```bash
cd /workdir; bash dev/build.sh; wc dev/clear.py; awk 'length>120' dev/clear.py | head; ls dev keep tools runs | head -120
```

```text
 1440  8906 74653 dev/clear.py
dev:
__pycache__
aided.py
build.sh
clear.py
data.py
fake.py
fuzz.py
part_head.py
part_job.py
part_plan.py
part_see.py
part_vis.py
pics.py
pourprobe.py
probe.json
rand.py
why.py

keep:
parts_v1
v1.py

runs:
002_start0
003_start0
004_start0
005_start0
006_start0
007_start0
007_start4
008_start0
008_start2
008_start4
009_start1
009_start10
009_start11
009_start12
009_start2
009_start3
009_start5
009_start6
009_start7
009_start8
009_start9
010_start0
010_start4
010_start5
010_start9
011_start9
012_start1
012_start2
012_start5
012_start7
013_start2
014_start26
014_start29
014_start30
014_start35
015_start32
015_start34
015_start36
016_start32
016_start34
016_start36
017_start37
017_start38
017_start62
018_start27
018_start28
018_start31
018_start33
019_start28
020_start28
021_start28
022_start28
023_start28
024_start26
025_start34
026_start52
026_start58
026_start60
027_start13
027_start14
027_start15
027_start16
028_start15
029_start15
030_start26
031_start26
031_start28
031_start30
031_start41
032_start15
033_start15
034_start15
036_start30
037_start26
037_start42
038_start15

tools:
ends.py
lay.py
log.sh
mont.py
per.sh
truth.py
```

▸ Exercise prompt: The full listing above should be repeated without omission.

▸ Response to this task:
```bash
cd /workdir; bash dev/build.sh; wc dev/clear.py; awk 'length>120' dev/clear.py | head; ls dev keep tools runs | head -120
```

```text
 1440  8906 74653 dev/clear.py
dev:
__pycache__
aided.py
build.sh
clear.py
data.py
fake.py
fuzz.py
part_head.py
part_job.py
part_plan.py
part_see.py
part_vis.py
pics.py
pourprobe.py
probe.json
rand.py
why.py

keep:
parts_v1
v1.py

runs:
002_start0
003_start0
004_start0
005_start0
006_start0
007_start0
007_start4
008_start0
008_start2
008_start4
009_start1
009_start10
009_start11
009_start12
009_start2
009_start3
009_start5
009_start6
009_start7
009_start8
009_start9
010_start0
010_start4
010_start5
010_start9
011_start9
012_start1
012_start2
012_start5
012_start7
013_start2
014_start26
014_start29
014_start30
014_start35
015_start32
015_start34
015_start36
016_start32
016_start34
016_start36
017_start37
017_start38
017_start62
018_start27
018_start28
018_start31
018_start33
019_start28
020_start28
021_start28
022_start28
023_start28
024_start26
025_start34
026_start52
026_start58
026_start60
027_start13
027_start14
027_start15
027_start16
028_start15
029_start15
030_start26
031_start26
031_start28
031_start30
031_start41
032_start15
033_start15
034_start15
036_start30
037_start26
037_start42
038_start15

tools:
ends.py
lay.py
log.sh
mont.py
per.sh
truth.py
```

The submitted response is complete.